Digital health studies can also be far less expensive than typical mid- and late-stage drug and device trials, which require large patient pools, often cumbersome enrollment and logistical issues such as proximity to a participating hospital, all of which can rack up an average $20 million cost, according to IQVIA.

Meanwhile, for iRhythm, 14 days of continuous heartbeat monitoring amounts to 1.5 to 2 billion heartbeats' worth of data per patient, said Derrick Sung, iRhythm's executive vice president of strategy and corporate development.

The company has developed an artificial intelligence-based algorithm to compute those vast amounts of data, which will be handy for the next milestone, a three-year assessment of Zio's AF monitoring.

"Once this data rolls out, we envision it will be able to start the discussion amongst the clinical community and other health plans," he said.

Calculating stroke cost

"At the highest level, the question we're asking is: by actively monitoring these patients, can we ultimately reduce the long-term, downstream risk of stroke and any sort of cerebral vascular, or cardiovascular, event?" Sung said.

If so, the lower medical burden could be significant. Between 2.7 million and 6.1 million people in the U.S. have AF, according to figures from the U.S. Centers for Disease Control and Prevention. While a number of factors can lead to the roughly 795,000 strokes that occur a year in the country, AF increases risk by four or five times, the agency said.

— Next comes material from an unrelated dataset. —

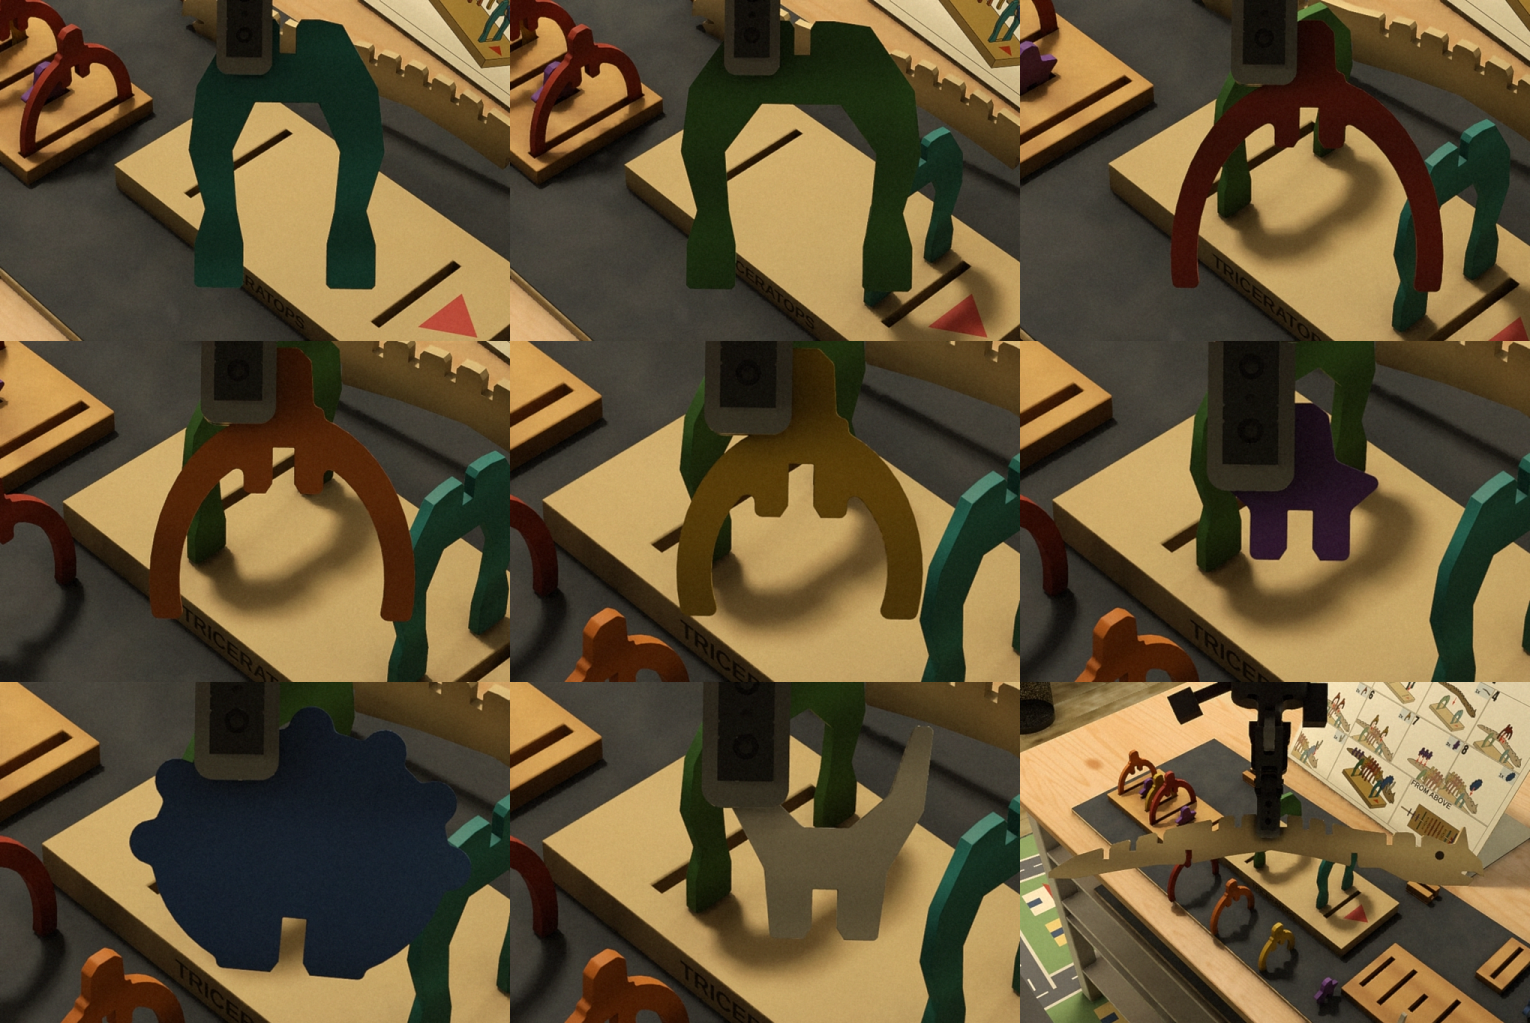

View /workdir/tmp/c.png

Ultimately, it estimates that between healthcare costs, medicines and missed work, strokes cost the country an estimated $34 billion a year. Medicare, the U.S. health insurance program for the elderly and disabled, estimated average costs for an acute ischemic stroke to range from $11,898 to $20,270, depending on severity and length of hospital stay, according to its final rule on fiscal 2018 reimbursement rates.

The Zio patch is already on the market to check for a range of irregular heart conditions. It has a U.S. list price of $995 and is covered by most major insurers, according to the company.

Zio retails for £800 in the U.K., according to the country's cost analysis body the National Institute for Health and Care Excellence, which assessed its effectiveness last year. Two of three physicians in the analysis said it would be unlikely to generate cost savings for the U.K. national health system because of its significant cost for each patient.

IRhythm is looking to pin down more of the associated cost burden in undiagnosed AF through an ongoing study with health provider Kaiser Permanente Inc., which is already using Zio as a diagnostic tool and partnered on a 2016 analysis of heart risks using Zio data. Kaiser's investment arm, Kaiser Permanente Ventures, owns a minority stake in iRhythm.

By combining iRhythm's data and analytics with payers' information, "we're seeing this difference in care through better data analytics, and really being able to look at what that pattern of care is over time," Lenane said. She added that they hope to publish the results soon.

IRhythm is a top pick in the small-cap medical technology field for Canaccord Genuity healthcare analyst Jason Mills.

"We think Zio use as a screening tool for asymptomatic AF could generate a lot of attention from insurers (and investors alike)," he wrote in a Mar. 13 note, rating the stock as a "buy."